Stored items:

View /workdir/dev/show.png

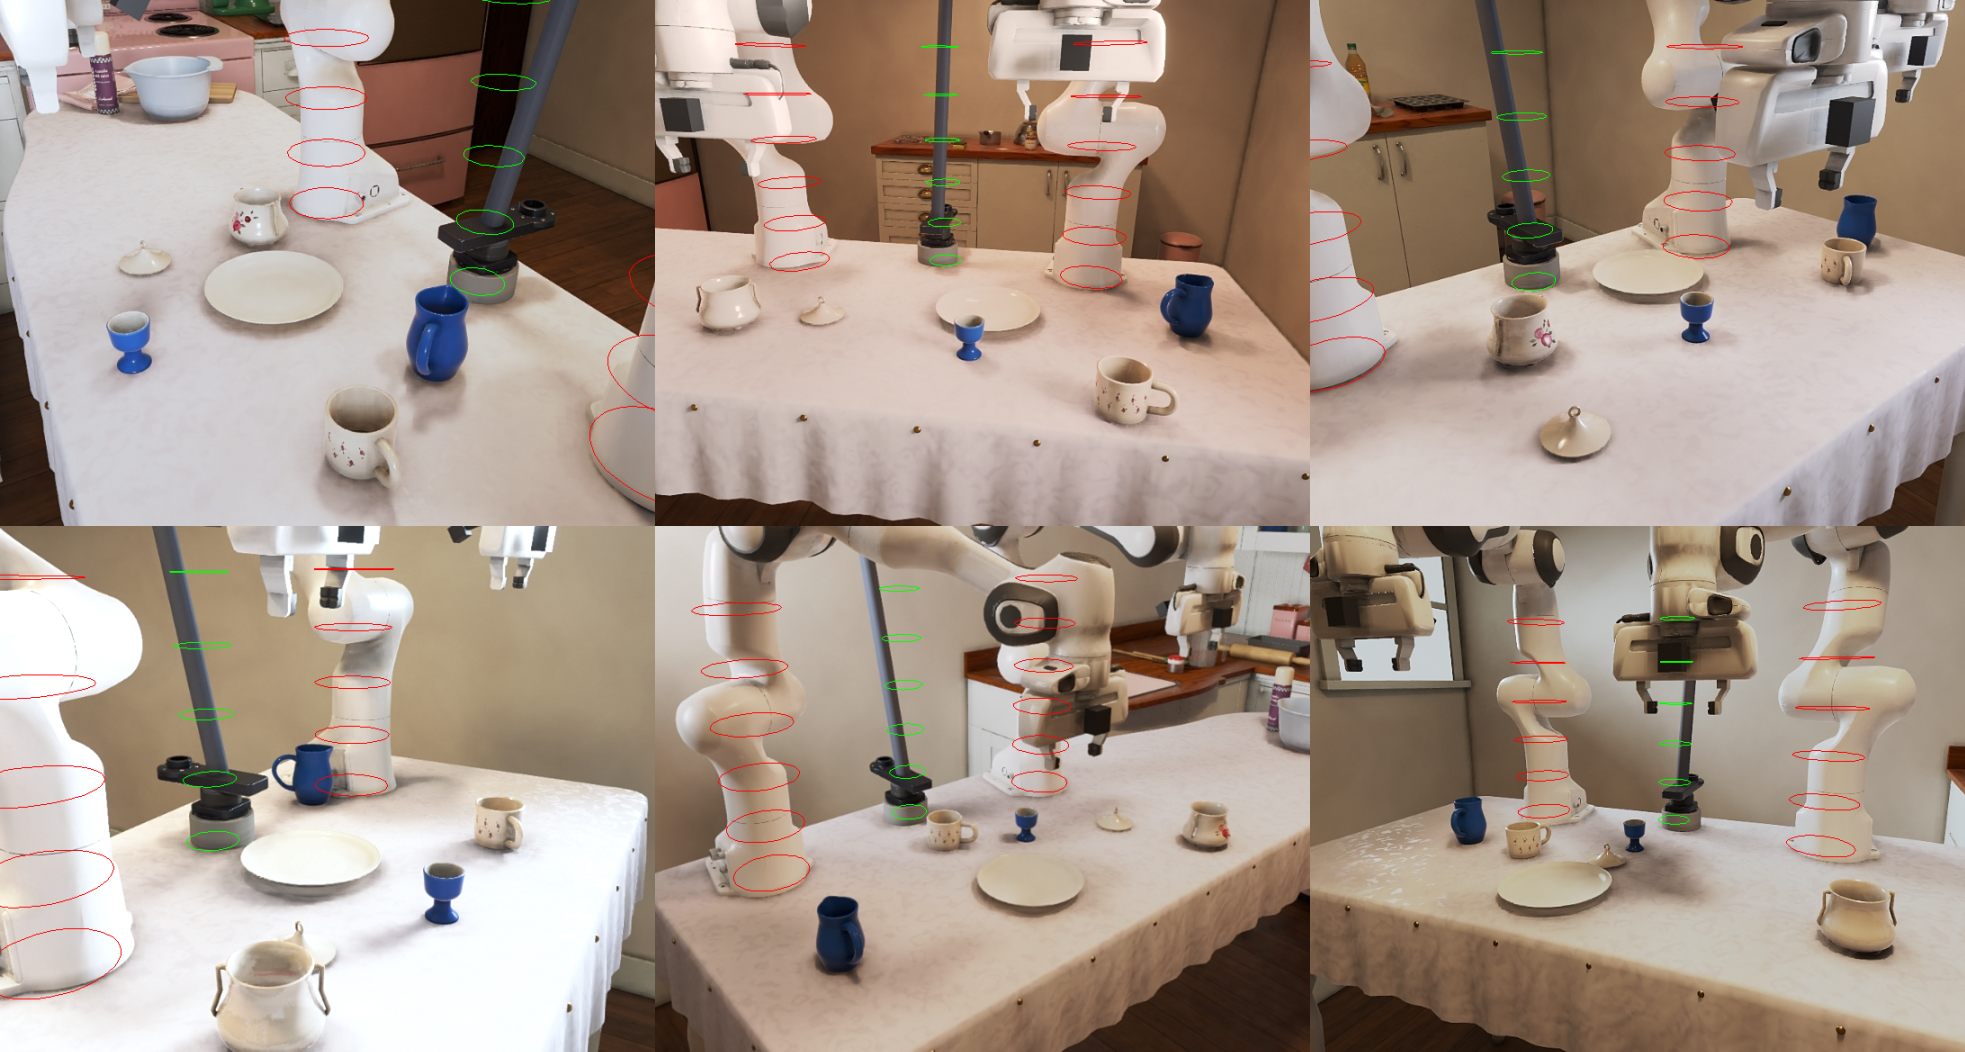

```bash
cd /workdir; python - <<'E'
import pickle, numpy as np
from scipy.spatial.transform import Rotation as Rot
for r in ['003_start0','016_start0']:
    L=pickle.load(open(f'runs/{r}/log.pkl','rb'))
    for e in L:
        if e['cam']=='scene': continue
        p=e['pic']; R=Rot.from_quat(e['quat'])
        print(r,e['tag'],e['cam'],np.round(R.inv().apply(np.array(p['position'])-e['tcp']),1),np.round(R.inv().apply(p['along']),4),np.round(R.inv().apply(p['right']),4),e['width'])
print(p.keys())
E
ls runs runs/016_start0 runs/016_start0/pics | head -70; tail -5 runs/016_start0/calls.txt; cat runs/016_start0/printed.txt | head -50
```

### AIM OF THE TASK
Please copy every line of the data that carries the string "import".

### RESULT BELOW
import pickle, numpy as np
from scipy.spatial.transform import Rotation as Rot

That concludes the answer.